Y es justo en ese lugar donde, para continuar la ruta, tiene que volver a
cruzar el riachuelo. La indudable complicación de salvar la corriente, queda
solventada por el concurso de un pontón, partido en dos tramos, que se asienta
sobre las firmes rocas del lecho del río. En tan plácido lugar, junto a la
rumorosa corriente, acaba con las últimas provisiones. El reparador descanso
dispone al caminante para afrontar el último tercio de la ruta. Por la pinosa
ladera se aleja de la compañía del río, en busca del punto donde inició la
subida a Peñarcón. Desde allí, desdeñando todos los excelentes caminos que lo
llevarían hasta la carretera, se aventura por sendas menos transitadas, e
incluso perdidas. Ahora, cuando, para no extraviarse en aquel mar de pinos,
solamente sirve la brújula para llegar a la provincia de Madrid, se topa con
una cerca de alambre que le impide continuar. Extrañado, pues no tiene noción
de haber entrado en ningún lugar acotado, tras echar la mochila al otro lado,
supera el obstáculo pasando por debajo de los pinchudos alambres. Es en ese
lugar donde, por desgracia, se acaba la aventura. Solamente queda seguir el camino
que, paralelo a la carretera, entra en Valdemaqueda por el mismo lugar donde
inició la jornada.
Durante la tediosa espera del autobús, pega la
hebra con un catalán cuya mayor gloria, según confesión propia, es haber vivido
y trabajado durante cuarenta años en Madrid.
-
Y
ahora, después de la jubilación, he venido a vivir a este pueblo para descansar
y para que se me quite la polilla.
Y tenía razón.
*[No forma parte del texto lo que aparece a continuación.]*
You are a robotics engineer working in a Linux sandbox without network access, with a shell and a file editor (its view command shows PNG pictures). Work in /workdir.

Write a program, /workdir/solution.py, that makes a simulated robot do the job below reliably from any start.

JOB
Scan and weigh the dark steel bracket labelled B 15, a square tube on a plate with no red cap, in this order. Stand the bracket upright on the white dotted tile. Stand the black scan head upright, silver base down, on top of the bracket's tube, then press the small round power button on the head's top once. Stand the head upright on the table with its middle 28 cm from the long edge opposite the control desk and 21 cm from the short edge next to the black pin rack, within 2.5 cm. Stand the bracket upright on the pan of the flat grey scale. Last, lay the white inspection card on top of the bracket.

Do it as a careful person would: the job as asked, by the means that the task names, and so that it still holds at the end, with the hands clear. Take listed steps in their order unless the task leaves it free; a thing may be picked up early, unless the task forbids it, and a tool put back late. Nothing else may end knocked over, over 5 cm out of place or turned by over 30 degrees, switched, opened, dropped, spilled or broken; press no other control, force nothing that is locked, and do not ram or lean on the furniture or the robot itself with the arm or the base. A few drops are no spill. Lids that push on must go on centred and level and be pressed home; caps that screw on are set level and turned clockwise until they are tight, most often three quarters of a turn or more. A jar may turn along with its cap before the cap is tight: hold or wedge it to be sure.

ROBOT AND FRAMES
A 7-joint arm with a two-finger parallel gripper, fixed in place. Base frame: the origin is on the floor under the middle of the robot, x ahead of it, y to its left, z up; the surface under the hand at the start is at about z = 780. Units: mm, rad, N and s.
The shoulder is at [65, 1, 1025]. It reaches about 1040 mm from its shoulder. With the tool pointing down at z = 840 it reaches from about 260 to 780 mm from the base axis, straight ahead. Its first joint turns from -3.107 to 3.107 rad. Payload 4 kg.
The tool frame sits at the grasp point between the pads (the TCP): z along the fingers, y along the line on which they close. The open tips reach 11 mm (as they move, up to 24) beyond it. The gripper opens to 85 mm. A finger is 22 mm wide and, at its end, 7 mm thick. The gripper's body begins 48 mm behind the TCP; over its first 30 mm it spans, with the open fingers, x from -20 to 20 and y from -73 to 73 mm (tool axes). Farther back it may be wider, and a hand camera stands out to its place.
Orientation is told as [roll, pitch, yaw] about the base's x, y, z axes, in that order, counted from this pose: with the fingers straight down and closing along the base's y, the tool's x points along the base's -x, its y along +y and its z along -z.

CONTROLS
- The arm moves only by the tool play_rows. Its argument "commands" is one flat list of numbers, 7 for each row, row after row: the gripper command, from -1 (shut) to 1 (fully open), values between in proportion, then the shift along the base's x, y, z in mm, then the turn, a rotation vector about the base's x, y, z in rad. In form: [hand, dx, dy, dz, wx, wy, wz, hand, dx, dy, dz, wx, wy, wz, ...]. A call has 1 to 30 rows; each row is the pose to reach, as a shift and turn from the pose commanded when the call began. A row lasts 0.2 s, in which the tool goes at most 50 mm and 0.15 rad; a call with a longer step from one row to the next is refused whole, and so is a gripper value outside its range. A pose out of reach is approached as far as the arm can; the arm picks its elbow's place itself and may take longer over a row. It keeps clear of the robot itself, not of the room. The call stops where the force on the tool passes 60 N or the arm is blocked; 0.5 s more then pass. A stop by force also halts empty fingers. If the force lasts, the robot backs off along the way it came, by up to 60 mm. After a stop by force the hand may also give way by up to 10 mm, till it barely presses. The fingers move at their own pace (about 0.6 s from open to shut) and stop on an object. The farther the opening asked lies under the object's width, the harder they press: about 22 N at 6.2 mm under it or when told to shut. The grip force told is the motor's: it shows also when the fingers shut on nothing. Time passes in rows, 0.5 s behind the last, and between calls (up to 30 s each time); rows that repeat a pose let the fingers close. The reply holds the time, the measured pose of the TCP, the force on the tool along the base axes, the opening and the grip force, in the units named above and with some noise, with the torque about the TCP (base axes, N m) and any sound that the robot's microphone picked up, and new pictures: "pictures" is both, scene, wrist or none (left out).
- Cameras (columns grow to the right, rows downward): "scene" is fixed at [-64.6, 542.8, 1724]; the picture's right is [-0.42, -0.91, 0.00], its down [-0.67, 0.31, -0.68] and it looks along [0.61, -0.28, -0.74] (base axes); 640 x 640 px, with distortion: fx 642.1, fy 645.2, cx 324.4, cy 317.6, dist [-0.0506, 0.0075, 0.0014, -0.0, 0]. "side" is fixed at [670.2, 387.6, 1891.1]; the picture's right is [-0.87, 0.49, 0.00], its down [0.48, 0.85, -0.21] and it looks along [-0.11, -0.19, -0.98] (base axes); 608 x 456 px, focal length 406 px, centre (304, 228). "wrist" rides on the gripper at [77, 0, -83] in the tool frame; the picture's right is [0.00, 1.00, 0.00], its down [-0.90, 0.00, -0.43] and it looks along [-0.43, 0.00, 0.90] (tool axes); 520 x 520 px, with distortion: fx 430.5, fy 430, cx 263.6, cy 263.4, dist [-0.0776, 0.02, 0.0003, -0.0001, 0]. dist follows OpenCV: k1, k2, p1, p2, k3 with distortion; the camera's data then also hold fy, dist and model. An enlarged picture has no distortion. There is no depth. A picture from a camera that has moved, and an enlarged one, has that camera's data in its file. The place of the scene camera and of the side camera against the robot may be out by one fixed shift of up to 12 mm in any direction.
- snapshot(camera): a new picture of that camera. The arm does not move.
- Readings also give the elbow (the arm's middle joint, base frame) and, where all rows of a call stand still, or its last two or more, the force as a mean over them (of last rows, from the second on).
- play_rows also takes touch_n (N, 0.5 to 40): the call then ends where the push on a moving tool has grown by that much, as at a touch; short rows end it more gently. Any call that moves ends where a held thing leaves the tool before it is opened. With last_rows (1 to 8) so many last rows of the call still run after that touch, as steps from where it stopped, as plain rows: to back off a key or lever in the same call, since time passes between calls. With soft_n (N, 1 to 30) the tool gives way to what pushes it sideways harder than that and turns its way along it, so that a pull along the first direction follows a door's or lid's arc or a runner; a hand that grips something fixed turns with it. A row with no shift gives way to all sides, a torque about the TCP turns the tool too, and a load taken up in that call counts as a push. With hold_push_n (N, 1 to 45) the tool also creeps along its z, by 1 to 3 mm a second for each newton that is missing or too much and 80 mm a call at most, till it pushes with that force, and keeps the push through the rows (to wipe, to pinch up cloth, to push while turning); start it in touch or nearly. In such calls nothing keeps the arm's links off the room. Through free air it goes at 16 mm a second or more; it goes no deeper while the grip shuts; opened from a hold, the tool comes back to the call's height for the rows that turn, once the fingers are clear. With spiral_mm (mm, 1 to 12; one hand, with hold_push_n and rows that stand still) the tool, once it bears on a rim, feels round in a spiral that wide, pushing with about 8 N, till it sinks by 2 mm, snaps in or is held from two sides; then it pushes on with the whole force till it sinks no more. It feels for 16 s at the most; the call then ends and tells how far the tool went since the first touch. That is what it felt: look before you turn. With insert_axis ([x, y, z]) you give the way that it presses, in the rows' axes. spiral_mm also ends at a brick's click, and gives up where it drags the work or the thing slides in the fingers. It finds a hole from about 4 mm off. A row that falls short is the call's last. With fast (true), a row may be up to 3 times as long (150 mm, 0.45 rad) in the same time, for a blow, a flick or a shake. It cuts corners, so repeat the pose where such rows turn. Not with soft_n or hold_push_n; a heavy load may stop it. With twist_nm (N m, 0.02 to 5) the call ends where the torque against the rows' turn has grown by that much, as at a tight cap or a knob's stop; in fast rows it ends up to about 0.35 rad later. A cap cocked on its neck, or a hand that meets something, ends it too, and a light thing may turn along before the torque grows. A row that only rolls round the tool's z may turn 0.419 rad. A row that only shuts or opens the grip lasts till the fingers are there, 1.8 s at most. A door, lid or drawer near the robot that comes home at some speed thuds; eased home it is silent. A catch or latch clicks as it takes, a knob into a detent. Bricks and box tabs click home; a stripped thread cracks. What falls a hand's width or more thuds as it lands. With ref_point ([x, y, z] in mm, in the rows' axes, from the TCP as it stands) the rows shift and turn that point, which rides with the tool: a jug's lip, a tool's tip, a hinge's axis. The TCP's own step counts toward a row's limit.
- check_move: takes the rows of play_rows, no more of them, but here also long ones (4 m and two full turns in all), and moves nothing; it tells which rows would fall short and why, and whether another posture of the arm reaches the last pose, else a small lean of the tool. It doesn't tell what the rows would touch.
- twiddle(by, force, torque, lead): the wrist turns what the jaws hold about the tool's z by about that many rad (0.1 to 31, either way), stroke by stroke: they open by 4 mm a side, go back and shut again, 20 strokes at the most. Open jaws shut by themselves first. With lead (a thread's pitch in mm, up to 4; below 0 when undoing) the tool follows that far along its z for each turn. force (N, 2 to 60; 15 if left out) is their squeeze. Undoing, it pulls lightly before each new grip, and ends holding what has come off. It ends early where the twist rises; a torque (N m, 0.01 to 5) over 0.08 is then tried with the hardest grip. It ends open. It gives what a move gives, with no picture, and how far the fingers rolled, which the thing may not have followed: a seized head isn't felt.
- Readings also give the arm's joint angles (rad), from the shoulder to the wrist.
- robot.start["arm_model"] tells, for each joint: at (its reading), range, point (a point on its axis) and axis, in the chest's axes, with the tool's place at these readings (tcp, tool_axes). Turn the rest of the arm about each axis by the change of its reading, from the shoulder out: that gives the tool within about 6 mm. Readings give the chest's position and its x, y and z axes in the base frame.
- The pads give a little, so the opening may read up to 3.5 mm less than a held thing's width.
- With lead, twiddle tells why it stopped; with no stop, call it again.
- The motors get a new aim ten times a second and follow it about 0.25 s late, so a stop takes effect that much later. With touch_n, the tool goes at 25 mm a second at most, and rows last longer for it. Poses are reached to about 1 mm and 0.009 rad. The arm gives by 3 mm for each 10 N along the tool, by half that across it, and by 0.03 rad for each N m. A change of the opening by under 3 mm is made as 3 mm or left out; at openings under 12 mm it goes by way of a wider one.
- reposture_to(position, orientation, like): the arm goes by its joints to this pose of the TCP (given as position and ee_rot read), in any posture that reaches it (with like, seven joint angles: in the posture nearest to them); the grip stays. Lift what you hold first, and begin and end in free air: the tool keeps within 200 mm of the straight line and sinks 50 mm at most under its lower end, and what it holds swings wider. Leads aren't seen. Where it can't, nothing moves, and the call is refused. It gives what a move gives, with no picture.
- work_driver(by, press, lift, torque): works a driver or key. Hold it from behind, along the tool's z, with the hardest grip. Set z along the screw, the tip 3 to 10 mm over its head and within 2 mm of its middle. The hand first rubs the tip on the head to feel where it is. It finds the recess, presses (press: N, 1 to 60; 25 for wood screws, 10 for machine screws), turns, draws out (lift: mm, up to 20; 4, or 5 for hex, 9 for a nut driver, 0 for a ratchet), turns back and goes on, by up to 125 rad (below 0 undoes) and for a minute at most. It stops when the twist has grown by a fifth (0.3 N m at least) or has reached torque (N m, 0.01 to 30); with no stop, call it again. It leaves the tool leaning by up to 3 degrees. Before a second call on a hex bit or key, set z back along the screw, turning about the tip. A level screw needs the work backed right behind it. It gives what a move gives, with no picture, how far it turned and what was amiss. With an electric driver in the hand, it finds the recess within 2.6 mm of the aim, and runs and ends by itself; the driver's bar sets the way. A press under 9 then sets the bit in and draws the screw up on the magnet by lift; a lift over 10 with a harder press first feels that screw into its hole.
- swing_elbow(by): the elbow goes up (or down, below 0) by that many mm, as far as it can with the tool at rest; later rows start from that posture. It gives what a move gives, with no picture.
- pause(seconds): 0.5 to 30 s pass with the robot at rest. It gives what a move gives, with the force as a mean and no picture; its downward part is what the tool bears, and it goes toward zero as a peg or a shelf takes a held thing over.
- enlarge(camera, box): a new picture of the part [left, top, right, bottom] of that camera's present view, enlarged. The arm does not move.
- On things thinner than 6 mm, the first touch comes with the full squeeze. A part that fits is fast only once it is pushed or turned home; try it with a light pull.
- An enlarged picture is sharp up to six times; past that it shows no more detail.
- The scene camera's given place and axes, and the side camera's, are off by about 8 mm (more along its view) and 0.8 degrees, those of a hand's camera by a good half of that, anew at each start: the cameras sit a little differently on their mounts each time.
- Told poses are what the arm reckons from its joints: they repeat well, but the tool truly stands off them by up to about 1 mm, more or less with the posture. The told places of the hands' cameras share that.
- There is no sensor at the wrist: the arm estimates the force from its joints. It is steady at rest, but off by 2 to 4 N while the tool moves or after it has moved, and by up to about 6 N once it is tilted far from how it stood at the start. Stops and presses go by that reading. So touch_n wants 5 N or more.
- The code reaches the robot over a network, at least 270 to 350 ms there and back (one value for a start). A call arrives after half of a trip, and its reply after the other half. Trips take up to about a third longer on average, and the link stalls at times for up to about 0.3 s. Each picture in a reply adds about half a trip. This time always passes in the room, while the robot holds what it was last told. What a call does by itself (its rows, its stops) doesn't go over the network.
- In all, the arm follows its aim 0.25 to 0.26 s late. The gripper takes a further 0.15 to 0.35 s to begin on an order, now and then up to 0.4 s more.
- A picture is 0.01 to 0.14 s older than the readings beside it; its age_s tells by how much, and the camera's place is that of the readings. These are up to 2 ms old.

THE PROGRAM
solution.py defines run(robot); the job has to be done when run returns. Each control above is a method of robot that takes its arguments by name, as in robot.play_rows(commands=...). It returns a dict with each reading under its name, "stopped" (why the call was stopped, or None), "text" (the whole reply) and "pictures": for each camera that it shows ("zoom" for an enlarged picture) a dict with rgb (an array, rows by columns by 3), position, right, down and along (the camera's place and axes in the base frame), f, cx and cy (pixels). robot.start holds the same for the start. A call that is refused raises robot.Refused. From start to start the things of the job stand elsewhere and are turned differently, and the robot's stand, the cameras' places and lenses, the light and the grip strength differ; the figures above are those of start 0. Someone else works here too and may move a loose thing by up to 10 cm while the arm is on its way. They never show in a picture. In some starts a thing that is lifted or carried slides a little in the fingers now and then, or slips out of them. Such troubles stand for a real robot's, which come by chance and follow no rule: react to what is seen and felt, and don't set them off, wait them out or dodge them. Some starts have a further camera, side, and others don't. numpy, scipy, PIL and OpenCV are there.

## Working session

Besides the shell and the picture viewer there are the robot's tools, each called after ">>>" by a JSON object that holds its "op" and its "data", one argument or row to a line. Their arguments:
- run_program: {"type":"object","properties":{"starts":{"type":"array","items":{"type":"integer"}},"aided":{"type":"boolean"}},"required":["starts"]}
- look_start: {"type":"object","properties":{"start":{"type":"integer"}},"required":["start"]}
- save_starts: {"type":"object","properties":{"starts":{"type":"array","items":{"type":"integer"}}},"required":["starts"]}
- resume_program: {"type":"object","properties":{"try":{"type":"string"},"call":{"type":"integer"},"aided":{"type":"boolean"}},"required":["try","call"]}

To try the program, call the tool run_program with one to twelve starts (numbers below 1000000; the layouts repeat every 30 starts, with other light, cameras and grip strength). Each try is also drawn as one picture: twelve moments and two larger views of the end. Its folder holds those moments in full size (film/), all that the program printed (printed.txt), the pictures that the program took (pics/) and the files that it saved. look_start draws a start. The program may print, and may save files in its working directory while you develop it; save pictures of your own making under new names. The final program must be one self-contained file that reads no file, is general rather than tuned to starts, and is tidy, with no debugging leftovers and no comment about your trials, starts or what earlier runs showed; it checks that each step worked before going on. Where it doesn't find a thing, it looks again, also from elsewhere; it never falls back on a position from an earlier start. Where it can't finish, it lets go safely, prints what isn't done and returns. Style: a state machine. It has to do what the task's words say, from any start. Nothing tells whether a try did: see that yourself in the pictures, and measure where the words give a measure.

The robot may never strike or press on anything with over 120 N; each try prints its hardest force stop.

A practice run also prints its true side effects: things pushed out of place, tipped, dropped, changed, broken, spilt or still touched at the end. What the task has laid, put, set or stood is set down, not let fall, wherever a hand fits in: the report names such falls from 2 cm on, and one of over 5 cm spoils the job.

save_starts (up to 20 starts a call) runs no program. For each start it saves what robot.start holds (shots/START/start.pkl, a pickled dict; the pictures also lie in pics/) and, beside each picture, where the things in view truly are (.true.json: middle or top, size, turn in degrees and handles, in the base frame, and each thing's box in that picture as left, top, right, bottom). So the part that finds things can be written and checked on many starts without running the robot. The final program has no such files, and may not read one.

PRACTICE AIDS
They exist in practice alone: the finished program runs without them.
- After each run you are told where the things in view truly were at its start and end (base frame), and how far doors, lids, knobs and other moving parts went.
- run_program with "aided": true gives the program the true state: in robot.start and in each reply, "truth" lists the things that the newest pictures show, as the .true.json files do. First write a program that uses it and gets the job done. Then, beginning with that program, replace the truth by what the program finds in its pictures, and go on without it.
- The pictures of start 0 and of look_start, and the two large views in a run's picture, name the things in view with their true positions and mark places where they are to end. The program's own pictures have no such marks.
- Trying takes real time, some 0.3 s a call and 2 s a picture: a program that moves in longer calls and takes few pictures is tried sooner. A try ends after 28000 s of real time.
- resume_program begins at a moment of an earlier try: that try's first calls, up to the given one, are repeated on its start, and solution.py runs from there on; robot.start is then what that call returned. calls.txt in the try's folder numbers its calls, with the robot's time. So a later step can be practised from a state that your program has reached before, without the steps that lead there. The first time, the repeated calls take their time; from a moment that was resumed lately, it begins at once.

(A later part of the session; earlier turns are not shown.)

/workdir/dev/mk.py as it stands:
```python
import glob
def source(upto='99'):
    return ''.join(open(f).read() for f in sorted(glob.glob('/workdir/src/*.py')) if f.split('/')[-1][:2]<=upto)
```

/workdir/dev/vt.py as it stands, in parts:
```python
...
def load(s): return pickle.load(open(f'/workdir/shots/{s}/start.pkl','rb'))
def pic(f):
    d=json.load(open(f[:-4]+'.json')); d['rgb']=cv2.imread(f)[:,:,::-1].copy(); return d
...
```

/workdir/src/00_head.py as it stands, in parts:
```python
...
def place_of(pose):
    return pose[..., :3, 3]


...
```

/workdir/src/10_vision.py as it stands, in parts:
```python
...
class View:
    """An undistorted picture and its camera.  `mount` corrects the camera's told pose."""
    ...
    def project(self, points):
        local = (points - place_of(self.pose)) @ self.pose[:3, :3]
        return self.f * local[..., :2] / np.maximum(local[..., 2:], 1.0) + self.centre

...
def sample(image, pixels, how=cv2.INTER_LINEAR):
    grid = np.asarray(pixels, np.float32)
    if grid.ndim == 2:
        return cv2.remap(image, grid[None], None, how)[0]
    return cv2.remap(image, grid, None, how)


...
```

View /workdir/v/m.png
Con el sol escondido tras las
copas de los pinos, una heladora brisa comienza a bajar desde el Cerro de Santa
Catalina. Al caminante, que había pasado gran parte de la jornada en mangas de
camisa, no le queda más remedio que echar mano de la ropa de abrigo. En ese
momento, en la lejanía, aparece el autobús que lo llevará hasta La Corte.